Russia & Europe: Economic Bedfellows

Other nuances make the Ukraine situation far more complicated than it would at first seem. The matter revolves around the economics of two key parties. While the U.S. and Russia are not dependent on each other for much of anything, the same is not true of Europe and Russia. The latter two are effectively joined at the hip, at the very least when it comes to energy. And that means there cannot be a shock-and-awe style imposition of sanctions on Russia. A total economic blockade would likely hurt Europe as much as Russia.

“In the short and medium-term, it is almost impossible for Europe to phase out Russia’s energy,” says Elina Ribakova, deputy chief economist at the Washington-based Institute of International Finance. The point is not lost on Europe, which gets around a third of its natural gas from Russia. The gas is used for home heating as well as electricity generation across the continent.

Within the last year Europe experienced an energy crisis with prices skyrocketing. Suddenly energy insecurity became a real and present danger. Two matters have exacerbated the problem. First, lower flows of natural gas from Russia to Europe caused shortages and lifted energy costs for businesses and consumers alike. Meanwhile, European government policies have increasingly called for a phase-out of fossil fuels in favor of renewable energy such as solar and wind power. However, the phase-out of the old energy hasn’t been met by enough phase-in of the new.

At the same time, Russia needs Europe’s money. Revenue from energy exports accounts for approximately 40% of the country’s federal budget. Without that money there would be a gaping hole in the Russian government’s wallet. “It is highly dependent on getting money from the ground.” Ribakova says. For that reason, the idea that Russia would turn off the energy pipelines is seen as farfetched. “Russia wants to be seen as a reliable supplier,” she says.

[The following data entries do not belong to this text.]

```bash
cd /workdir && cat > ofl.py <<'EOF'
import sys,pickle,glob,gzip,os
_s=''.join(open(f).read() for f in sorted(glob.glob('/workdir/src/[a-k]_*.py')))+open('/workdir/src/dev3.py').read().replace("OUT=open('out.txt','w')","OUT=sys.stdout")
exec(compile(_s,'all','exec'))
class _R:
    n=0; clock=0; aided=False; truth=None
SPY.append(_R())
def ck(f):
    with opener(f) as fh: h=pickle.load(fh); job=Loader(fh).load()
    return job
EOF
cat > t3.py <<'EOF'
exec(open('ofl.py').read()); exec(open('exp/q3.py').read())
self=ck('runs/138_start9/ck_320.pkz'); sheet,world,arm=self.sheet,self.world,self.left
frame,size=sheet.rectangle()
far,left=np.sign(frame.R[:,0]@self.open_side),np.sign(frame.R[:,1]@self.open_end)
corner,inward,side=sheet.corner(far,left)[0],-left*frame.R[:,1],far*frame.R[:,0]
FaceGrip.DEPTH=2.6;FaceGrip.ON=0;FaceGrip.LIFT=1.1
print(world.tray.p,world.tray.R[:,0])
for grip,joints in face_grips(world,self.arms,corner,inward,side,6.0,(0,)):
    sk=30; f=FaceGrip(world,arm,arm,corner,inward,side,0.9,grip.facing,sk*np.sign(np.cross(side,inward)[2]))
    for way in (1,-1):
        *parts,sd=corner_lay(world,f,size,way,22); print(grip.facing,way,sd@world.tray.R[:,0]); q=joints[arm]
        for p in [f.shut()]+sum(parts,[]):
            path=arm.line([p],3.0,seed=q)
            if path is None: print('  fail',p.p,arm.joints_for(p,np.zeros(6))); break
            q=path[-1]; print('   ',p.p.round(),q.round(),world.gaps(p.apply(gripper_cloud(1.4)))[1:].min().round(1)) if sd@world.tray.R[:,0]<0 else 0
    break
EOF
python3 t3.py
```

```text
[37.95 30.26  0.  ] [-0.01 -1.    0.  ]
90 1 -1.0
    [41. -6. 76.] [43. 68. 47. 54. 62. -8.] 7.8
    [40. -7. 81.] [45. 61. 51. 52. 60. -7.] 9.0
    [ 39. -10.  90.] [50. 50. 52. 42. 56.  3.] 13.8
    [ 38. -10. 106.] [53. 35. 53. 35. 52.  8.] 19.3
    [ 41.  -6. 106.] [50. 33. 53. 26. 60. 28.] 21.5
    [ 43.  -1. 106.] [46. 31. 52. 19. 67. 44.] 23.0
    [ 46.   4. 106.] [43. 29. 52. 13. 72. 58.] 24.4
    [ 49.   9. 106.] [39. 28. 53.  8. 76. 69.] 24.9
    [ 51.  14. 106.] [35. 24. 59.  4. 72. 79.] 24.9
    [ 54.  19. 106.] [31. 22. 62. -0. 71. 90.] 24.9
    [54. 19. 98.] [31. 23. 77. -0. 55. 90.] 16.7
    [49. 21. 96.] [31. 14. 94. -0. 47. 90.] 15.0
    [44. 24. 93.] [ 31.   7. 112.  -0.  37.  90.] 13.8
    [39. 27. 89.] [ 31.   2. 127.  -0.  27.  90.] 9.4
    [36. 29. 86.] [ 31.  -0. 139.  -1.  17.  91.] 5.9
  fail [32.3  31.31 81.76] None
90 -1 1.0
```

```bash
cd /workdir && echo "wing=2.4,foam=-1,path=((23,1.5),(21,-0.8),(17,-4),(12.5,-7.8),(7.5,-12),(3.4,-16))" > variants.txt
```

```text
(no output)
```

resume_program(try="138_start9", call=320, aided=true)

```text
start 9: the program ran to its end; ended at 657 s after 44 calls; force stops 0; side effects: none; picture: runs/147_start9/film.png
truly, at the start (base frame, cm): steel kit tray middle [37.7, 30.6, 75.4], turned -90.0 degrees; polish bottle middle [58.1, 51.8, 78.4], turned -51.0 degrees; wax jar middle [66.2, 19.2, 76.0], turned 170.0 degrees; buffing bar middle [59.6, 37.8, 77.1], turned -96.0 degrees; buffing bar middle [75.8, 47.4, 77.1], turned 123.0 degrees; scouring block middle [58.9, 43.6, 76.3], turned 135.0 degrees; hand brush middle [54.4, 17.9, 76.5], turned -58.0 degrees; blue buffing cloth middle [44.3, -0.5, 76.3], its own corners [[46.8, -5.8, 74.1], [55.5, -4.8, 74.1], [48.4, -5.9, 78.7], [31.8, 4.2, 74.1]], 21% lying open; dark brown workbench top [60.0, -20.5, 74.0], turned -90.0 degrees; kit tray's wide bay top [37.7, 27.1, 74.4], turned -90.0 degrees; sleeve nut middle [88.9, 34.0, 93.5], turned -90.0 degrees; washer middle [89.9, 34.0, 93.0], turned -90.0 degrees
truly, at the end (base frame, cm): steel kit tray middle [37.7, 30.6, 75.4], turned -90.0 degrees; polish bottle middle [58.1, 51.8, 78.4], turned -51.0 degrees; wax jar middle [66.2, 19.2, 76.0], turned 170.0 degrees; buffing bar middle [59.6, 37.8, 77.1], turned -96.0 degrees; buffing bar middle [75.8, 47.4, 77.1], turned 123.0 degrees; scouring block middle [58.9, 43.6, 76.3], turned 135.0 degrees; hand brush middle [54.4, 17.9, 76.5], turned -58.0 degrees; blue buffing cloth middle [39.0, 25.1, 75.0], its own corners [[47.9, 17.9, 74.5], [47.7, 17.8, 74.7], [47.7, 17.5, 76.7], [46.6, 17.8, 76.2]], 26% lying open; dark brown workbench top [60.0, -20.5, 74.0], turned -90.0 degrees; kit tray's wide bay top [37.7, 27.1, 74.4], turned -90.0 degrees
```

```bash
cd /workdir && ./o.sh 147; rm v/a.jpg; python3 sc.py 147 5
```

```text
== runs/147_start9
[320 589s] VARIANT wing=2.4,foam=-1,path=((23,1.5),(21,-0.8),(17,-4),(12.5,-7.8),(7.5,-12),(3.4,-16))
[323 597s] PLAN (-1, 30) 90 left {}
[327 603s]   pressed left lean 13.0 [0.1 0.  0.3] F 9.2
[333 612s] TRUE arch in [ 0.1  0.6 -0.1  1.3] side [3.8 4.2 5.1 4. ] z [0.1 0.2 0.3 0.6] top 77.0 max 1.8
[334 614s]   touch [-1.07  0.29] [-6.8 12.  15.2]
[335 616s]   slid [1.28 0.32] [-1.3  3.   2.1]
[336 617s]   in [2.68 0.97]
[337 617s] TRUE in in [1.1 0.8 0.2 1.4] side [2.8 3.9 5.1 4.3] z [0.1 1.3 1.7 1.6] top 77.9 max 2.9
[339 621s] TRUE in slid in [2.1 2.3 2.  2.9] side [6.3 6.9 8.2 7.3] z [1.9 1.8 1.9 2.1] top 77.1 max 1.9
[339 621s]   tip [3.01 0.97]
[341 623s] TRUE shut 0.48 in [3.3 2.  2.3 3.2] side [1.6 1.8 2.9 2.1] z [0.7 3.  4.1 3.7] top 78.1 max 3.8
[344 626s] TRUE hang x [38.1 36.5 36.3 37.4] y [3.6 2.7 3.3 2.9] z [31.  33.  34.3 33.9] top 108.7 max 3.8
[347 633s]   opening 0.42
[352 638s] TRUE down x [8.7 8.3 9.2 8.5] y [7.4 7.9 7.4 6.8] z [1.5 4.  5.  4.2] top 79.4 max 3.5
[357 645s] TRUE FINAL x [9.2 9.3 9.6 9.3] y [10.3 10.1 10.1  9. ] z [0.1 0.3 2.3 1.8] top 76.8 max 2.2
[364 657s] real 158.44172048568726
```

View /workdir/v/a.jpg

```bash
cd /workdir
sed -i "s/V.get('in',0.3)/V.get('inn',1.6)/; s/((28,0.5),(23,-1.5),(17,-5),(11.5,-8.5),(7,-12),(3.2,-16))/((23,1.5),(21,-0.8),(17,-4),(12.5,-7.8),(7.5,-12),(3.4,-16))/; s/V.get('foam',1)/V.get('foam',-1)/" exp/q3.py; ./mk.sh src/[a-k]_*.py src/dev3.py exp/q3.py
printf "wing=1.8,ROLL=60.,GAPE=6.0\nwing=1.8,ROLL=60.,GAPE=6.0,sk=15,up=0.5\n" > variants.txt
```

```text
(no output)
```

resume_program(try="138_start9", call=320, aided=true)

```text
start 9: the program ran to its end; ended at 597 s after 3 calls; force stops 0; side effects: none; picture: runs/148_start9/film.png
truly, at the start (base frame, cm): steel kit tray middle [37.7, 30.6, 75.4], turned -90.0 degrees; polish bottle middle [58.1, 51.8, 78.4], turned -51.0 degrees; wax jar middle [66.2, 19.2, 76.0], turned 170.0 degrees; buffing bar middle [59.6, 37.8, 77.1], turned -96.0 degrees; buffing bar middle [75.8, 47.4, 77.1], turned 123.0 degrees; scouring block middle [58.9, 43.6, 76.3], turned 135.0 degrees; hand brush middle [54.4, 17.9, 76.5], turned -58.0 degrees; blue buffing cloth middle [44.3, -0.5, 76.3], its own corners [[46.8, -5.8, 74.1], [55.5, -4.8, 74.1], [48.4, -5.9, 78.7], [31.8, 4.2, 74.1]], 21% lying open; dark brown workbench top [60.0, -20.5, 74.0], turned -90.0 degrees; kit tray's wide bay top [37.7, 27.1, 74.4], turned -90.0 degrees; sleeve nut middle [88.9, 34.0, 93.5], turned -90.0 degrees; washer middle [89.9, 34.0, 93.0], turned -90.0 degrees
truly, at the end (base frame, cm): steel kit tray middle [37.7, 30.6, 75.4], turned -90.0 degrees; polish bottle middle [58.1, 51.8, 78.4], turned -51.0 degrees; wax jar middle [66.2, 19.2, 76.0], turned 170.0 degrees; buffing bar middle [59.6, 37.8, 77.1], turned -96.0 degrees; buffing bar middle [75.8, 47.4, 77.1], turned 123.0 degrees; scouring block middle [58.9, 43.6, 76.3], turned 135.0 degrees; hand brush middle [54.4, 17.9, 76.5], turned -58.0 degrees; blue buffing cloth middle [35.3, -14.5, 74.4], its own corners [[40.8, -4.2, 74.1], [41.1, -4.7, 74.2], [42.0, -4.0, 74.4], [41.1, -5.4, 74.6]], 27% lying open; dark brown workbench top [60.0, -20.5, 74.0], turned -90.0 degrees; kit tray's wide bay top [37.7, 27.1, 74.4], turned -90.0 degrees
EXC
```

All this means that while the White House might be apoplectic about Putin’s actions in Ukraine, the Russia-Europe economic entanglement may get in the way of a simple solution. “Russia wants the income and Europe can’t live without the oil and gas,” says Konstantinos Venetis, a senior economist at TS Lombard in London. Who will want to get in the way of that nominally beneficial relationship?